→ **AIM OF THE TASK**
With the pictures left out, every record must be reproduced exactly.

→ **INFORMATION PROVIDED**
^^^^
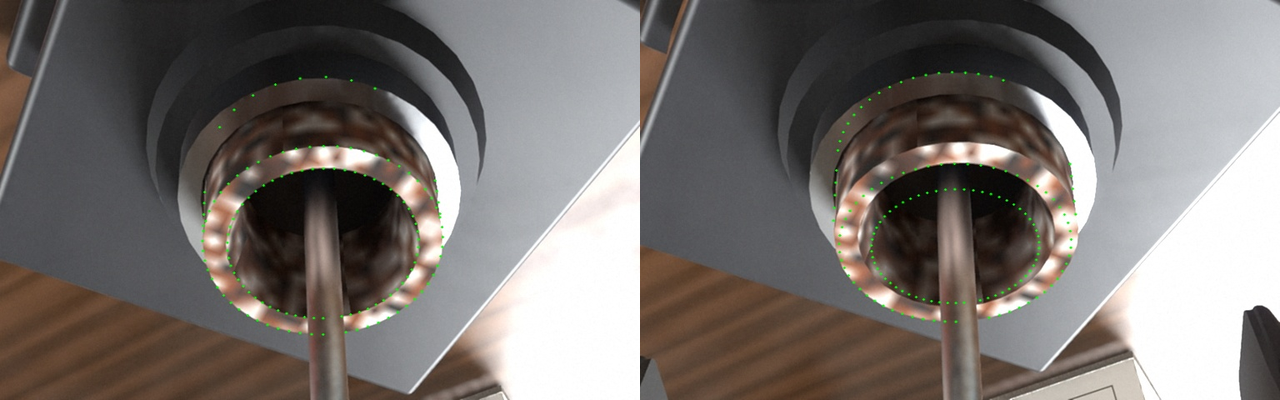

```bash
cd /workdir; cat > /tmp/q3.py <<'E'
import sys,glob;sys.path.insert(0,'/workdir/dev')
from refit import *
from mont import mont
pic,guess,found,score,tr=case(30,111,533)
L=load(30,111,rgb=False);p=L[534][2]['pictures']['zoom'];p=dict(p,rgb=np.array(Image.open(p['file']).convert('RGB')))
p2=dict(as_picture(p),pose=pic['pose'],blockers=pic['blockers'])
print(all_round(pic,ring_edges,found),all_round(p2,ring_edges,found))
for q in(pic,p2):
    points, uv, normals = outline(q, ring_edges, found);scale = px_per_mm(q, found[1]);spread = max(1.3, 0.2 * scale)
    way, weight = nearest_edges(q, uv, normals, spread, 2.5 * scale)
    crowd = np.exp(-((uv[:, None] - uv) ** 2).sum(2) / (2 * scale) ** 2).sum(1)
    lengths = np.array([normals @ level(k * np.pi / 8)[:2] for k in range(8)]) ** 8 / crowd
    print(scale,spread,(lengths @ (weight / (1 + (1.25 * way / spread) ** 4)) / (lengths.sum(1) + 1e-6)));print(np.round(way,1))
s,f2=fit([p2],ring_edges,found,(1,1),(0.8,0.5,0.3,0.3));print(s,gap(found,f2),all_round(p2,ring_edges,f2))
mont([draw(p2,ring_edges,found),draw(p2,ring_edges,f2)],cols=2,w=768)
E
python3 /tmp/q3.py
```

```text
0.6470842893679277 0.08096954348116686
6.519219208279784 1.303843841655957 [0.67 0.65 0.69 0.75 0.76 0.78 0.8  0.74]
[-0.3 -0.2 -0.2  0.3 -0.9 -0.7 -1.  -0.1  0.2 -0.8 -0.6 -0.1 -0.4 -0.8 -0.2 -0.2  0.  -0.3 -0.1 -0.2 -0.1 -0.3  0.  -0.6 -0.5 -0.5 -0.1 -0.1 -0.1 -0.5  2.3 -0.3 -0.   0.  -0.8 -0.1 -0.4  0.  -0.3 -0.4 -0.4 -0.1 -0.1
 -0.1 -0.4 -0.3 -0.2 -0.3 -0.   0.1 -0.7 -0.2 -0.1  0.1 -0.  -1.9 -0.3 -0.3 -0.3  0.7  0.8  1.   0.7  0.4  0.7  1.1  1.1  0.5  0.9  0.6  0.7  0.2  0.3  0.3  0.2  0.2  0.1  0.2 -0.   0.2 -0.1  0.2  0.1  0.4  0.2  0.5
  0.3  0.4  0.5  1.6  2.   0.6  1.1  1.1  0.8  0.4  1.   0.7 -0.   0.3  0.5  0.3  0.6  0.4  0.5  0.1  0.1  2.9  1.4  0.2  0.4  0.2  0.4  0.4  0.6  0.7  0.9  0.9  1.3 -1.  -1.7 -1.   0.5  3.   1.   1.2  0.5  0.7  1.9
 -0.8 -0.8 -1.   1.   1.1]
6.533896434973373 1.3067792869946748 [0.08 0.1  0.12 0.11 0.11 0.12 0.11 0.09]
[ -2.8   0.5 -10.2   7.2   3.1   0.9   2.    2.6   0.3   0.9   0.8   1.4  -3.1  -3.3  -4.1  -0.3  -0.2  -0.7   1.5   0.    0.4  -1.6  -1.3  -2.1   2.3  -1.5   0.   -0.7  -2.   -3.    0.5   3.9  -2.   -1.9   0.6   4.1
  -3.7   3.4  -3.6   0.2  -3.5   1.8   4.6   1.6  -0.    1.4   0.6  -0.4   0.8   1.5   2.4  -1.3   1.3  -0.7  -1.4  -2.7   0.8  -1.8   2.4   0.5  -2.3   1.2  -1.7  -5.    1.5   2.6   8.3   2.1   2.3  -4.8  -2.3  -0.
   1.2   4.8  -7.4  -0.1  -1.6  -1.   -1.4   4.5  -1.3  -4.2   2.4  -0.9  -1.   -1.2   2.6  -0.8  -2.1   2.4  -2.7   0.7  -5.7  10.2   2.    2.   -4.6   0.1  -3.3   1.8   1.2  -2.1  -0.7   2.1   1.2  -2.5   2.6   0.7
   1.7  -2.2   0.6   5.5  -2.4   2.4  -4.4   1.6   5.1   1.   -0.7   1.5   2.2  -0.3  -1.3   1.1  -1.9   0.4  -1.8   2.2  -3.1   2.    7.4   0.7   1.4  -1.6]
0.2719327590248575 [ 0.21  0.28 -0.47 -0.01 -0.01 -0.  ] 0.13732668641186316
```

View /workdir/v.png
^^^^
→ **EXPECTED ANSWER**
```bash
cd /workdir; cat > /tmp/q3.py <<'E'
import sys,glob;sys.path.insert(0,'/workdir/dev')
from refit import *
from mont import mont
pic,guess,found,score,tr=case(30,111,533)
L=load(30,111,rgb=False);p=L[534][2]['pictures']['zoom'];p=dict(p,rgb=np.array(Image.open(p['file']).convert('RGB')))
p2=dict(as_picture(p),pose=pic['pose'],blockers=pic['blockers'])
print(all_round(pic,ring_edges,found),all_round(p2,ring_edges,found))
for q in(pic,p2):
    points, uv, normals = outline(q, ring_edges, found);scale = px_per_mm(q, found[1]);spread = max(1.3, 0.2 * scale)
    way, weight = nearest_edges(q, uv, normals, spread, 2.5 * scale)
    crowd = np.exp(-((uv[:, None] - uv) ** 2).sum(2) / (2 * scale) ** 2).sum(1)
    lengths = np.array([normals @ level(k * np.pi / 8)[:2] for k in range(8)]) ** 8 / crowd
    print(scale,spread,(lengths @ (weight / (1 + (1.25 * way / spread) ** 4)) / (lengths.sum(1) + 1e-6)));print(np.round(way,1))
s,f2=fit([p2],ring_edges,found,(1,1),(0.8,0.5,0.3,0.3));print(s,gap(found,f2),all_round(p2,ring_edges,f2))
mont([draw(p2,ring_edges,found),draw(p2,ring_edges,f2)],cols=2,w=768)
E
python3 /tmp/q3.py
```

```text
0.6470842893679277 0.08096954348116686
6.519219208279784 1.303843841655957 [0.67 0.65 0.69 0.75 0.76 0.78 0.8  0.74]
[-0.3 -0.2 -0.2  0.3 -0.9 -0.7 -1.  -0.1  0.2 -0.8 -0.6 -0.1 -0.4 -0.8 -0.2 -0.2  0.  -0.3 -0.1 -0.2 -0.1 -0.3  0.  -0.6 -0.5 -0.5 -0.1 -0.1 -0.1 -0.5  2.3 -0.3 -0.   0.  -0.8 -0.1 -0.4  0.  -0.3 -0.4 -0.4 -0.1 -0.1
 -0.1 -0.4 -0.3 -0.2 -0.3 -0.   0.1 -0.7 -0.2 -0.1  0.1 -0.  -1.9 -0.3 -0.3 -0.3  0.7  0.8  1.   0.7  0.4  0.7  1.1  1.1  0.5  0.9  0.6  0.7  0.2  0.3  0.3  0.2  0.2  0.1  0.2 -0.   0.2 -0.1  0.2  0.1  0.4  0.2  0.5
  0.3  0.4  0.5  1.6  2.   0.6  1.1  1.1  0.8  0.4  1.   0.7 -0.   0.3  0.5  0.3  0.6  0.4  0.5  0.1  0.1  2.9  1.4  0.2  0.4  0.2  0.4  0.4  0.6  0.7  0.9  0.9  1.3 -1.  -1.7 -1.   0.5  3.   1.   1.2  0.5  0.7  1.9
 -0.8 -0.8 -1.   1.   1.1]
6.533896434973373 1.3067792869946748 [0.08 0.1  0.12 0.11 0.11 0.12 0.11 0.09]
[ -2.8   0.5 -10.2   7.2   3.1   0.9   2.    2.6   0.3   0.9   0.8   1.4  -3.1  -3.3  -4.1  -0.3  -0.2  -0.7   1.5   0.    0.4  -1.6  -1.3  -2.1   2.3  -1.5   0.   -0.7  -2.   -3.    0.5   3.9  -2.   -1.9   0.6   4.1
  -3.7   3.4  -3.6   0.2  -3.5   1.8   4.6   1.6  -0.    1.4   0.6  -0.4   0.8   1.5   2.4  -1.3   1.3  -0.7  -1.4  -2.7   0.8  -1.8   2.4   0.5  -2.3   1.2  -1.7  -5.    1.5   2.6   8.3   2.1   2.3  -4.8  -2.3  -0.
   1.2   4.8  -7.4  -0.1  -1.6  -1.   -1.4   4.5  -1.3  -4.2   2.4  -0.9  -1.   -1.2   2.6  -0.8  -2.1   2.4  -2.7   0.7  -5.7  10.2   2.    2.   -4.6   0.1  -3.3   1.8   1.2  -2.1  -0.7   2.1   1.2  -2.5   2.6   0.7
   1.7  -2.2   0.6   5.5  -2.4   2.4  -4.4   1.6   5.1   1.   -0.7   1.5   2.2  -0.3  -1.3   1.1  -1.9   0.4  -1.8   2.2  -3.1   2.    7.4   0.7   1.4  -1.6]
0.2719327590248575 [ 0.21  0.28 -0.47 -0.01 -0.01 -0.  ] 0.13732668641186316
```

View /workdir/v.png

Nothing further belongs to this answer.